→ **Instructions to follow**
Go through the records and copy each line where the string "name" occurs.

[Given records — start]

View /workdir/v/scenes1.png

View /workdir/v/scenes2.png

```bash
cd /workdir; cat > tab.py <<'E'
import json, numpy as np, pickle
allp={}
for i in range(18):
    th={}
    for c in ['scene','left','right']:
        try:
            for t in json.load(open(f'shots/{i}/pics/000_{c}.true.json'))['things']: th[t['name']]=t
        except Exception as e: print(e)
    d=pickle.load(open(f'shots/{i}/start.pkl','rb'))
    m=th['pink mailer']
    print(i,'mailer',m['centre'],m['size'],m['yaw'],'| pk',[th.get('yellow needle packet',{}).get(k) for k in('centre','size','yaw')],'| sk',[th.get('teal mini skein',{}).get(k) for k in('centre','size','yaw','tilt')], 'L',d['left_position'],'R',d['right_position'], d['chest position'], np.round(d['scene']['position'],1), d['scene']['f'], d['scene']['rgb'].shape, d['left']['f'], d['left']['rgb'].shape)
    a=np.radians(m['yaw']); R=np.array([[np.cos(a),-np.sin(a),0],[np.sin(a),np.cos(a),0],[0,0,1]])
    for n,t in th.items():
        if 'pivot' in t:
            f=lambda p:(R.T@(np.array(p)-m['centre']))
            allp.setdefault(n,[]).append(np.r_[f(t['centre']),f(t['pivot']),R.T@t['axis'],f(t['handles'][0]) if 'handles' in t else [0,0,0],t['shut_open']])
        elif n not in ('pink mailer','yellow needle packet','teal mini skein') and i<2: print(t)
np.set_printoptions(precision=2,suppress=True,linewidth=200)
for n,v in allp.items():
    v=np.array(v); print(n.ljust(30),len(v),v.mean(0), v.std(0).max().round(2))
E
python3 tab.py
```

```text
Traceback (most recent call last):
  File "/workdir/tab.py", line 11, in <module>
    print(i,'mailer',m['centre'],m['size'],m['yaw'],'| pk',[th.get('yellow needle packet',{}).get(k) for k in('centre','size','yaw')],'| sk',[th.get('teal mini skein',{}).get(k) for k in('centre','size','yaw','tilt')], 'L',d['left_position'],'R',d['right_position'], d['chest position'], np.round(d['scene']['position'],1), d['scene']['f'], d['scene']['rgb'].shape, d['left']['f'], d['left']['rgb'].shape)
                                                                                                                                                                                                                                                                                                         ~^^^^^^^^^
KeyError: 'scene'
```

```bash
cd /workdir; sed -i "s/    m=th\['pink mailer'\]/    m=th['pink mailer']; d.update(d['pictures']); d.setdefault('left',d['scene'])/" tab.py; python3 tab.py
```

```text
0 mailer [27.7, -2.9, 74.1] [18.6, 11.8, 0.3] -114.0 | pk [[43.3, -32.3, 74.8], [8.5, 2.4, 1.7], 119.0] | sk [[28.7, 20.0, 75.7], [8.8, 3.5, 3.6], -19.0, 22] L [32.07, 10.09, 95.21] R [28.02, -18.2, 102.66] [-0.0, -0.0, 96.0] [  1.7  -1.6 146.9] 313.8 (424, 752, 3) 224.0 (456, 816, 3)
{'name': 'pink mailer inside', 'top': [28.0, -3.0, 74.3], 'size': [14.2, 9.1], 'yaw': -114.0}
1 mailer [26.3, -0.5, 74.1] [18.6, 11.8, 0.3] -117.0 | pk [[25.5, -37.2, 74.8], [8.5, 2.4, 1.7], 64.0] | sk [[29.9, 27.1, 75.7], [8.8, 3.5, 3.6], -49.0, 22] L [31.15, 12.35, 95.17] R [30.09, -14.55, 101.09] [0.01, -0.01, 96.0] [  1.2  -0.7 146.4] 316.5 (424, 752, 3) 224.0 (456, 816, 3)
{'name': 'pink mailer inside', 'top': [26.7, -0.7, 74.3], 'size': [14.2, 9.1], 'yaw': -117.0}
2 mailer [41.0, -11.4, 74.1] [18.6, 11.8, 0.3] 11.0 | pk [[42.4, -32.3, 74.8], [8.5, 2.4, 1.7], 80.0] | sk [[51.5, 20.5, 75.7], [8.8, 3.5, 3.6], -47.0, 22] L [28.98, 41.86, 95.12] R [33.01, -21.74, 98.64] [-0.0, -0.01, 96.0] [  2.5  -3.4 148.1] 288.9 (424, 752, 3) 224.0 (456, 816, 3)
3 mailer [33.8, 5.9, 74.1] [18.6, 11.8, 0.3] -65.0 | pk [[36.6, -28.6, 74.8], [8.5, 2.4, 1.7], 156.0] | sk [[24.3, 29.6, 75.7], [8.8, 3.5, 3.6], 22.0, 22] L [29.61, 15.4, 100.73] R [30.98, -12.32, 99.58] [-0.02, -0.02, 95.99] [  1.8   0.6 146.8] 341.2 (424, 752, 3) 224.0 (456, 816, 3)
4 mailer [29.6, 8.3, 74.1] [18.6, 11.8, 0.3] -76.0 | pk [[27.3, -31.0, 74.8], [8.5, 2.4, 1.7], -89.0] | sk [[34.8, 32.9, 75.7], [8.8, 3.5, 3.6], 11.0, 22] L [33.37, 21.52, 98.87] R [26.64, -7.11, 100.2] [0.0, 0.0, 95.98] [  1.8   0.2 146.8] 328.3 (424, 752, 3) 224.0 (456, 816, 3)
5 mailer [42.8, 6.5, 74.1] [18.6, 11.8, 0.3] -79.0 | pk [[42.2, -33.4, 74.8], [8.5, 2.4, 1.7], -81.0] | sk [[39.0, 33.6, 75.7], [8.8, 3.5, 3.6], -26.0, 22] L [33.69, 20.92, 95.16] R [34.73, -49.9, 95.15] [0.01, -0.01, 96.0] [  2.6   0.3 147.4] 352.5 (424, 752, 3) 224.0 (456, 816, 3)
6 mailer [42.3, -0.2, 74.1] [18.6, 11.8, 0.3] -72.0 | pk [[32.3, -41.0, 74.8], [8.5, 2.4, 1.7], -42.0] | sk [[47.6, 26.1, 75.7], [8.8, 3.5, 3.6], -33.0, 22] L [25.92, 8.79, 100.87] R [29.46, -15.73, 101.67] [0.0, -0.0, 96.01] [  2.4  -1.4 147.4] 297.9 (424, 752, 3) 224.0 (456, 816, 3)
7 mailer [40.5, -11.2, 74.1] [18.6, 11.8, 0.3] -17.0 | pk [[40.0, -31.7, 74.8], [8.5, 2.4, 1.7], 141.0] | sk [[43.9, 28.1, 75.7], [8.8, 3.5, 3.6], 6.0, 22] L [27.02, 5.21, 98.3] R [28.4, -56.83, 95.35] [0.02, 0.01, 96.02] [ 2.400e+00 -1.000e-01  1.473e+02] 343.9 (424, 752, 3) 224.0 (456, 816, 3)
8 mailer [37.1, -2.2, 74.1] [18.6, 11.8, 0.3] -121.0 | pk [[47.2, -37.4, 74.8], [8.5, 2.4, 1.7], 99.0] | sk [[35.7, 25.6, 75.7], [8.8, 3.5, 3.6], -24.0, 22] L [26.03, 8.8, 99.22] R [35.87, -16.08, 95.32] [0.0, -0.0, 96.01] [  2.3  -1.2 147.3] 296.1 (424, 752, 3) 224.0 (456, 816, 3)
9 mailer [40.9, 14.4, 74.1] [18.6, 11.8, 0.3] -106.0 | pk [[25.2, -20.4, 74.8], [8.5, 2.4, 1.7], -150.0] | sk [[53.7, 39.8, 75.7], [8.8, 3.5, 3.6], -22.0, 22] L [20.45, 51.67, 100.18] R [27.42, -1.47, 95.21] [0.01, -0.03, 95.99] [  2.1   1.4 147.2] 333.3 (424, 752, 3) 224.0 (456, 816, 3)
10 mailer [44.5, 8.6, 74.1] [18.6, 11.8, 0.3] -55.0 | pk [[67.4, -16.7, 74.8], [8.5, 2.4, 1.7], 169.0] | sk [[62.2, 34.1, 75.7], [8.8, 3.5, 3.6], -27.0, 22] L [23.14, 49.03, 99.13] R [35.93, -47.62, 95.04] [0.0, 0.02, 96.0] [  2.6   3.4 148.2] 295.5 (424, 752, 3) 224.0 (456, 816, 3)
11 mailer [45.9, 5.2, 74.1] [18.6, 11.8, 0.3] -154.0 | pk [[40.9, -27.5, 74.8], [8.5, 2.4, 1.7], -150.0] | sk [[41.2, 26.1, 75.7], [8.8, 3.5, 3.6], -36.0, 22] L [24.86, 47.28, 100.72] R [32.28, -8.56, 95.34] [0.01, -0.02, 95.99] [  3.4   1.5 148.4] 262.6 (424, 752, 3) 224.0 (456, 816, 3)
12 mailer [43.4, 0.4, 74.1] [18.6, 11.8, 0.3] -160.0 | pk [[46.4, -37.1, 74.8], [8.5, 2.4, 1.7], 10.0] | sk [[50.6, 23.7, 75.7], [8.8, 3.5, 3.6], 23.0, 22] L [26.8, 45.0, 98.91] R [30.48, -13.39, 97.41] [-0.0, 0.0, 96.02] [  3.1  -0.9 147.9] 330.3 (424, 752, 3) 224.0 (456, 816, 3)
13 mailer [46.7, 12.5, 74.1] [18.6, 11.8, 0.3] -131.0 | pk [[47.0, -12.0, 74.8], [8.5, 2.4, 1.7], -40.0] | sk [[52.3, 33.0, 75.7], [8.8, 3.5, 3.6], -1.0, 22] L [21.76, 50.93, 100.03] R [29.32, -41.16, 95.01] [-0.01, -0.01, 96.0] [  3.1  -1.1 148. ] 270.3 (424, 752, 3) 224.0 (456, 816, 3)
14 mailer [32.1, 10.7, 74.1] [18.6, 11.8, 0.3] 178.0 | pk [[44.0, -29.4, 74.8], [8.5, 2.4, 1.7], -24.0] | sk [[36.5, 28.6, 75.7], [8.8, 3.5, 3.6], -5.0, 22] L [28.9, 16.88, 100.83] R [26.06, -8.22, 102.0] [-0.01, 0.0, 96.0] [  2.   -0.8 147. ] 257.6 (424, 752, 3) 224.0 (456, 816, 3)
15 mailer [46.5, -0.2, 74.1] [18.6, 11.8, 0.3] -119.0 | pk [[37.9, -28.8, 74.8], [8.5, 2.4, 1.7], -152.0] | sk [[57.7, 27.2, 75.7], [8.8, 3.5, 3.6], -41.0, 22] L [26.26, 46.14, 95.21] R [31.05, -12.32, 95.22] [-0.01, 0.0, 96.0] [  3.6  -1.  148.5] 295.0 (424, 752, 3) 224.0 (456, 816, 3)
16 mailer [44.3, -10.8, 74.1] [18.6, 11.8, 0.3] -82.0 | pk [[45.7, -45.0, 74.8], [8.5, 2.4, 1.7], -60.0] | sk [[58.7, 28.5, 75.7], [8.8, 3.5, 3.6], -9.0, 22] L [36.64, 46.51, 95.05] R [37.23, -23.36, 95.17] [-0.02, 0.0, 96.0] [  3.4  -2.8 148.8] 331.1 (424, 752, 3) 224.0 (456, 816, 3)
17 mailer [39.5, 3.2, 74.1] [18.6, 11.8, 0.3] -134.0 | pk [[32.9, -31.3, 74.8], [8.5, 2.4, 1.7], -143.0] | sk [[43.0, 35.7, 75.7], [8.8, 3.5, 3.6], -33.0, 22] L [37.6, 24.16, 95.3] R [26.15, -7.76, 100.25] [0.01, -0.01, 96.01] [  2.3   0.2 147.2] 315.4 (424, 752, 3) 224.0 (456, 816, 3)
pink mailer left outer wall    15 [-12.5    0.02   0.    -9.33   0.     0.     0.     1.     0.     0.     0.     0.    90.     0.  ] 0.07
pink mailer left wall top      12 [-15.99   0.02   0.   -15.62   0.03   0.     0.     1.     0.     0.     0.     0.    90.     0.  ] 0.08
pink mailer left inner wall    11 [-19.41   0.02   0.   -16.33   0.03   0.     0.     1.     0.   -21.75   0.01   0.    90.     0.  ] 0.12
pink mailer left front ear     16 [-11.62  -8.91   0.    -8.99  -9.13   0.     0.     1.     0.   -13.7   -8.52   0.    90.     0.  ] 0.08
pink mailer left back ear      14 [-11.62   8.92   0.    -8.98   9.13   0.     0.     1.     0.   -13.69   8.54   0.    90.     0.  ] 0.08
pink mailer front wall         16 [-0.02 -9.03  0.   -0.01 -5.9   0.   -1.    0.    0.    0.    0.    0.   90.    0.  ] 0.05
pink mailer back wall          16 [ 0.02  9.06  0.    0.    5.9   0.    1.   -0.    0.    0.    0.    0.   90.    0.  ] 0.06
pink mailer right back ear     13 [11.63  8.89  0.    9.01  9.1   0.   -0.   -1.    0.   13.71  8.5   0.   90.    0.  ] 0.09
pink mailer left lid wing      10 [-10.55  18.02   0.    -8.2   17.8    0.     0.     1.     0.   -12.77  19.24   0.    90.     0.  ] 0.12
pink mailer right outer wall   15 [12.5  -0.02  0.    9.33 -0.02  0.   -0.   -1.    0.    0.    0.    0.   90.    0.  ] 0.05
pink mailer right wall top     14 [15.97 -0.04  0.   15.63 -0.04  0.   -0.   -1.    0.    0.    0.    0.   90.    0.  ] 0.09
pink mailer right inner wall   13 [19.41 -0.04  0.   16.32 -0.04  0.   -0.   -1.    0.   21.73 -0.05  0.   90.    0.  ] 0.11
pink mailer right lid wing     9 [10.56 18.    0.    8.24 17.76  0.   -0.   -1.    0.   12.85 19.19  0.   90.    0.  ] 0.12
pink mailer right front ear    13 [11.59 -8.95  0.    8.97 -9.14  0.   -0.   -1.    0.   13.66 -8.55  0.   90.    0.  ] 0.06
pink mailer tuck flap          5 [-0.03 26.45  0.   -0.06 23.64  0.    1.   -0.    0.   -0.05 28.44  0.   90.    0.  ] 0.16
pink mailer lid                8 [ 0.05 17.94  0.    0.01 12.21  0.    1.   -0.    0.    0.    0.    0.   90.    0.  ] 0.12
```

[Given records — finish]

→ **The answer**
            for t in json.load(open(f'shots/{i}/pics/000_{c}.true.json'))['things']: th[t['name']]=t
{'name': 'pink mailer inside', 'top': [28.0, -3.0, 74.3], 'size': [14.2, 9.1], 'yaw': -114.0}
{'name': 'pink mailer inside', 'top': [26.7, -0.7, 74.3], 'size': [14.2, 9.1], 'yaw': -117.0}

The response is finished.